Bloody Horse

Samuel Hynes

  • Roy Campbell: A Critical Biography by Peter Alexander
    Oxford, 277 pp, £12.50, March 1981, ISBN 0 19 211750 5
  • The Selected Poems of Roy Campbell edited by Peter Alexander
    Oxford, 131 pp, £7.50, July 1982, ISBN 0 19 211946 X

Roy Campbell has been dead for twenty-five years, and in that time his reputation, such as it was, has faded almost entirely away (I can quote only one of his poems from memory – the epigram on South African novelists that ends ‘But where’s the bloody horse?’). Campbell is one now of that large, sad category, the Neglected Poets, along with many whom, in his day, he despised: Humbert Wolfe, for example, and Vita Sackville-West and Edward Shanks. Can it be that he belongs in such forgotten company? Is his a just neglect?

Reading the life, one must conclude that if he indeed had a genuine poetic gift, he had other qualities of mind and character that worked against that gift, and that his principal talent was for turning his disadvantages to even greater disadvantage, for alienating friends and making enemies, as though he could only function as a poet when the entire world was ranged against him. If his poetic gift had been great, this wilful offensiveness might not have mattered: there is no law in nature that says poets must be amiable. But it wasn’t great, and Campbell-the-offender drove Campbell-the-poet into a wilderness from which his reputation has never emerged.

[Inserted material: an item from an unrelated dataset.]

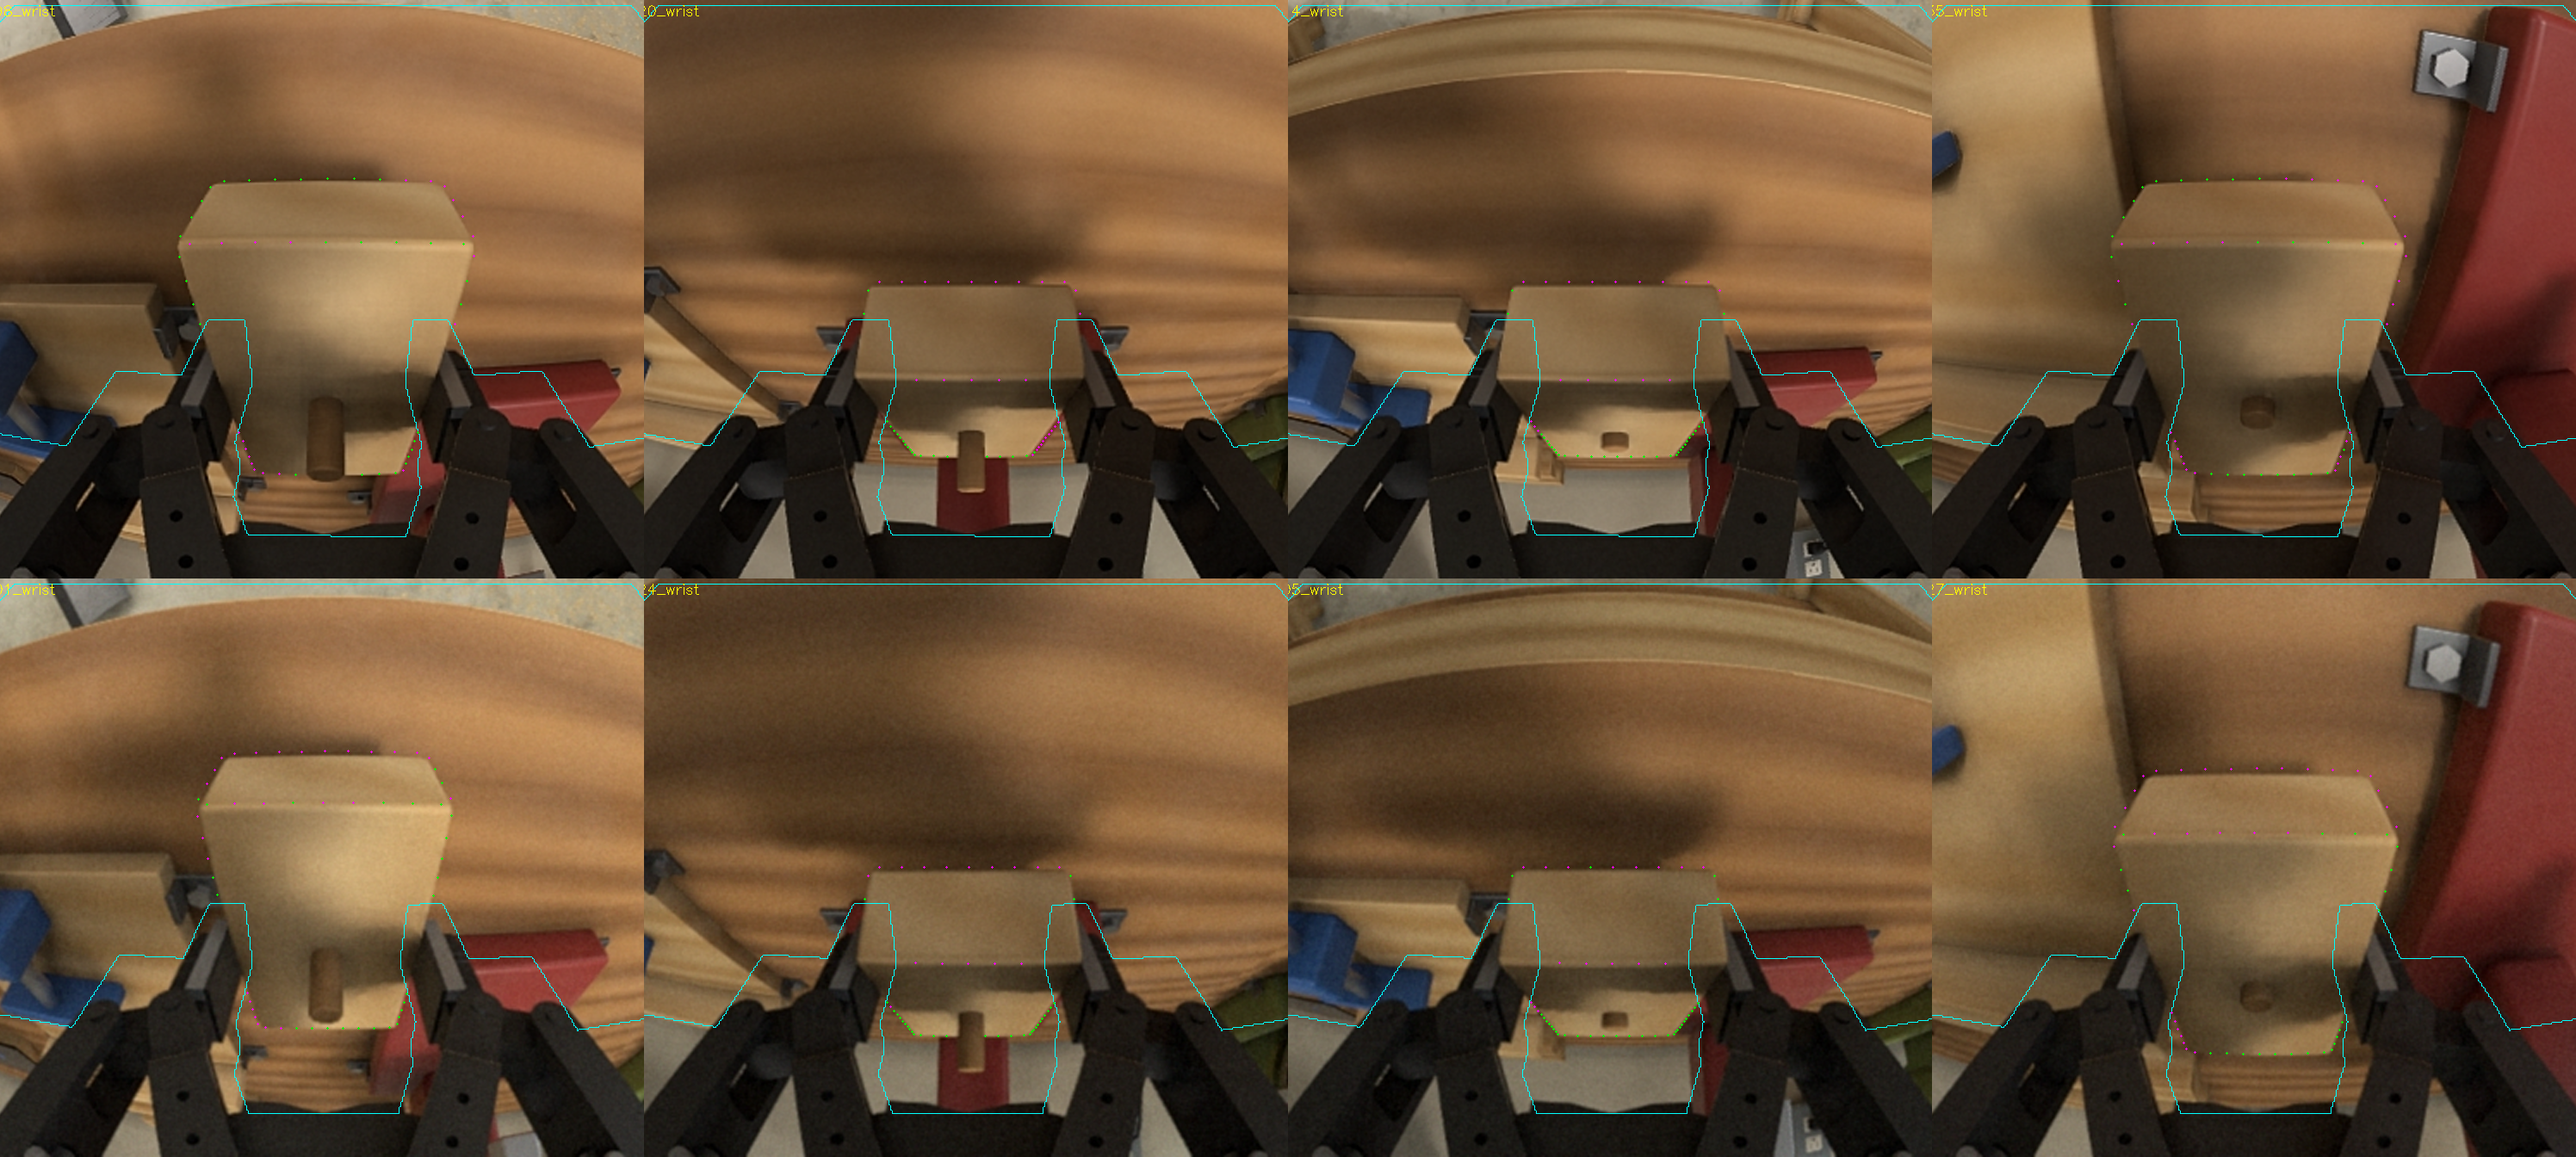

The disadvantages with which he entered on the English literary scene in the Twenties were real enough. He was a rude, uneducated colonial; he was a man between generations, too young to be a war poet, and too old to belong to the Auden Gang that would follow; and he was uncertain of his own sexual identity (his first sexual experiences were evidently homosexual, though he married in 1922). So he began his poetic career as an insecure, defensive outsider, and maintained that role throughout his life. His response, in his verse, to this condition of isolation was an extreme aggressiveness: he celebrated energy and violence, and made non-rational natural force a supreme value. One can see this in Campbell’s first book, The Flaming Terrapin, in which he rewrote the story of Noah and the flood to make it a narrative of visionary suffering and restoration, with the terrapin as the symbol of the world’s vital energy. Campbell later called the poem a ‘symbolic vision of the salvation of civilisation’, and I suppose one might conceivably read it as related to the end of the Great War, but in fact there is no civilisation in the poem, or, for that matter, in the rest of Campbell’s work: his outsider’s vision did not encompass anything so collective and humane as civilised values. The poem is simply a quasi-myth in praise of energy; and its excited, often incoherent style is a sort of demonstration of that energy in action – language being energetic at whatever cost to the sense. Critics recognised the force of the language, without apparently understanding quite what it was all about: ‘I do not know of any new poet,’ AE wrote in a review, ‘who has such a savage splendour of epithet or who can marry the wild word so fittingly to the wild thought.’ Not everyone would take that as praise, perhaps: but evidently Campbell did. At least he went on, to the end of his life, writing savagely and thinking wildly.